By the way, according to the State Statistics Service, in 2020 due to the coronacrisis, Ukraine’s GDP decreased by 4%. The government predicts that the country’s economy this year will rebound by 4.6%.
Western partners’ support
International partners that help Ukraine move on the path of reform and provide financial support through low-cost loans or investment projects recommend that Kyiv accelerate reforms on the path toward higher economic growth.

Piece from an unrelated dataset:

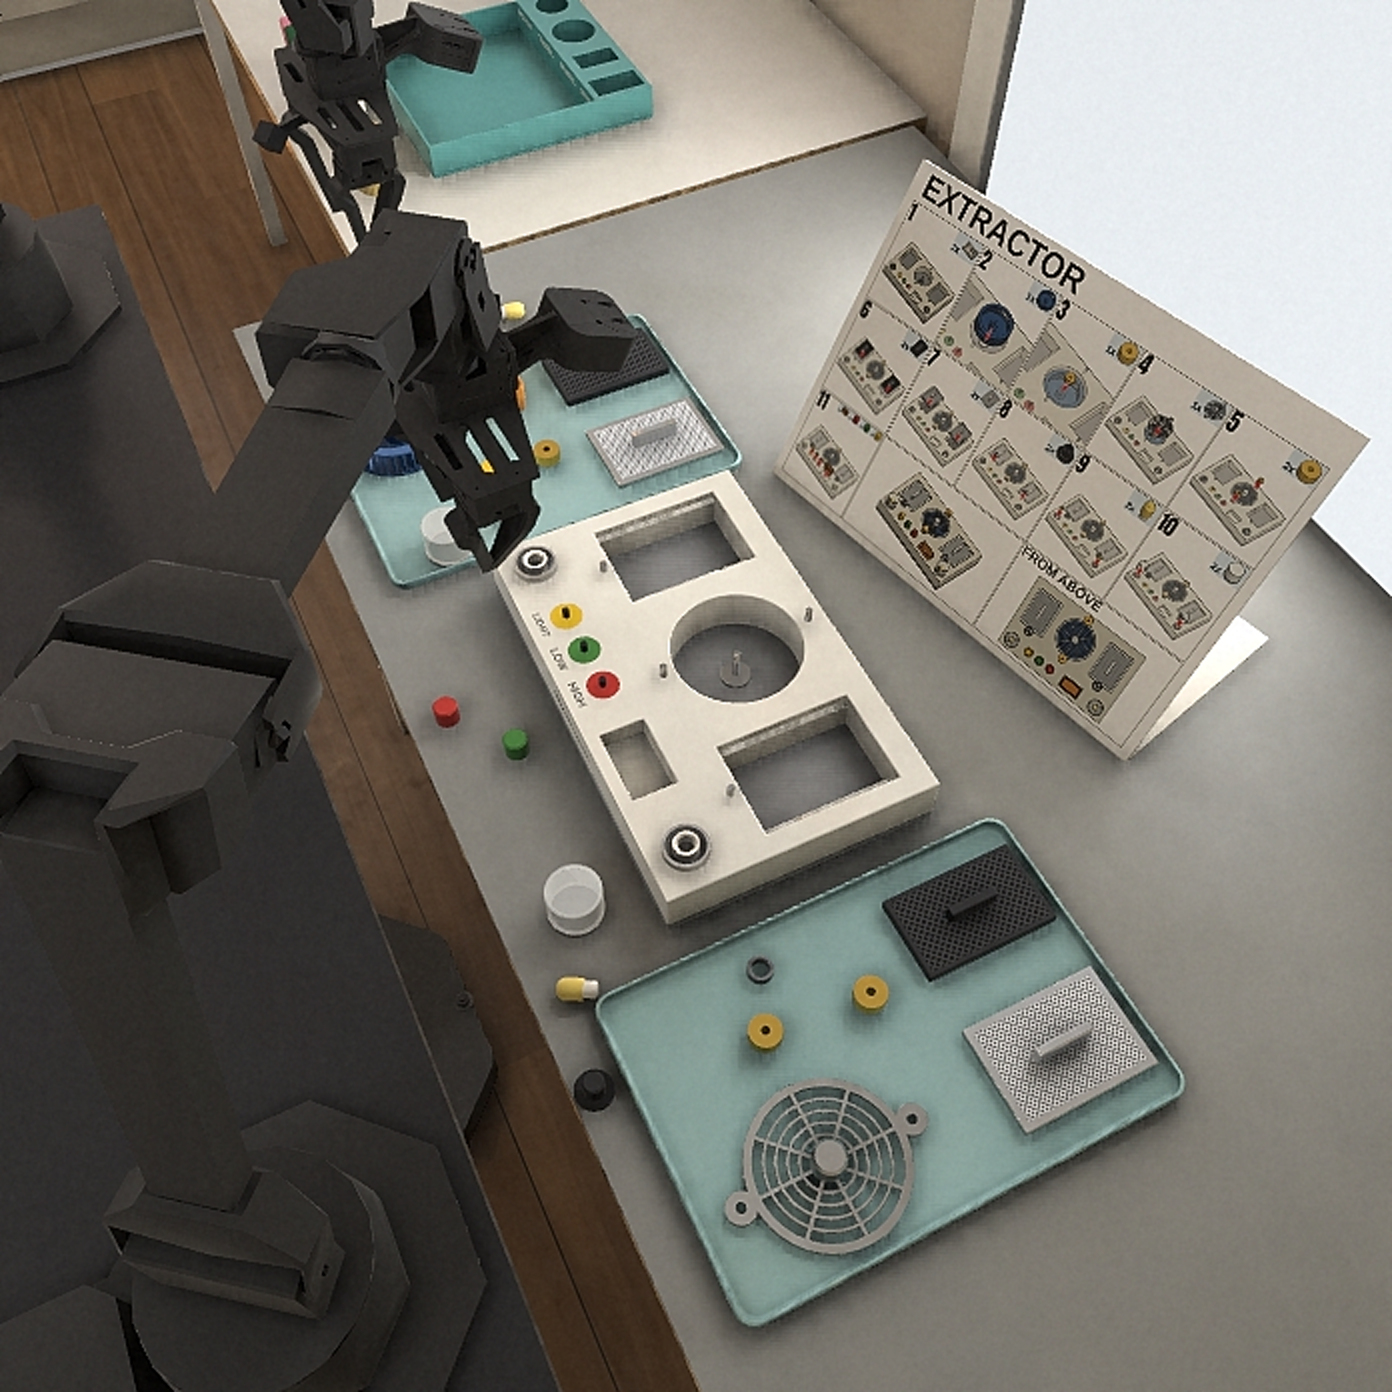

President of the European Bank for Reconstruction and Development, Odile Renaud-Basso, in an interview with UNIAN noted the need for Ukrainian economy to accelerate economic rapprochement with partner states in Central Europe.REUTERS
“Doubling the size of GDP in the next ten years is a legitimate target that requires comprehensive policies to boost growth. There is a huge potential in Ukraine, especially in its people and its youth. But pursuing the reform agenda is key for the economic development,” the EBRD president said, adding that structural weaknesses remain in Ukraine, affecting economic growth.
“[L]abour productivity remains below other countries in the region,” she said. “Progress in key areas of governance would provide a level playing field for investors and entrepreneurs, which is crucial for unleashing the growth potential of the Ukrainian economy.”
According to the resident representative in Ukraine of the International Monetary Fund, Gosta Ljungman, Ukraine needs to ensure annual economic growth of 6% for 20 years in order to catch up with Poland’s current level, while partial reforms and average growth of 4% will only solve this problem by half.
This is a long-term project, he underlined, adding that it would be impossible to complete reform in several years so patience is needed for the country to at least catch up with its neighbors, the official said.
Ljungman stressed that structural reforms will ensure the required investment and productivity gains.
Thus, in order for Ukraine to achieve significant progress in economic development in the next decade, it is important to focus on structural reforms and the fight against corruption. Ukraine must walk the path Poland walked several decades ago.
It is obvious that even if the government’s strategy until 2030 is implemented, Ukrainian economy will not catch up with the Polish one in the foreseeable future. However, a huge leap forward will be made that will relieve Ukraine from the infamous title of Europe’s poorest country.
Read more on UNIAN: https://www.unian.info/economics/doubling-gdp-in-10-years-is-ukrainian-dream-achievable-11373076.html
“Thus, in order for Ukraine to achieve significant progress in economic development in the next decade, it is important to focus on structural reforms and the fight against corruption. Ukraine must walk the path Poland walked several decades ago.”
That’s putting it in a nutshell. However, I would attempt this feat without EU membership. Look at the non-EU European countries as shining examples of unbureaucratic success and freedom, Iceland, Norway and Switzerland.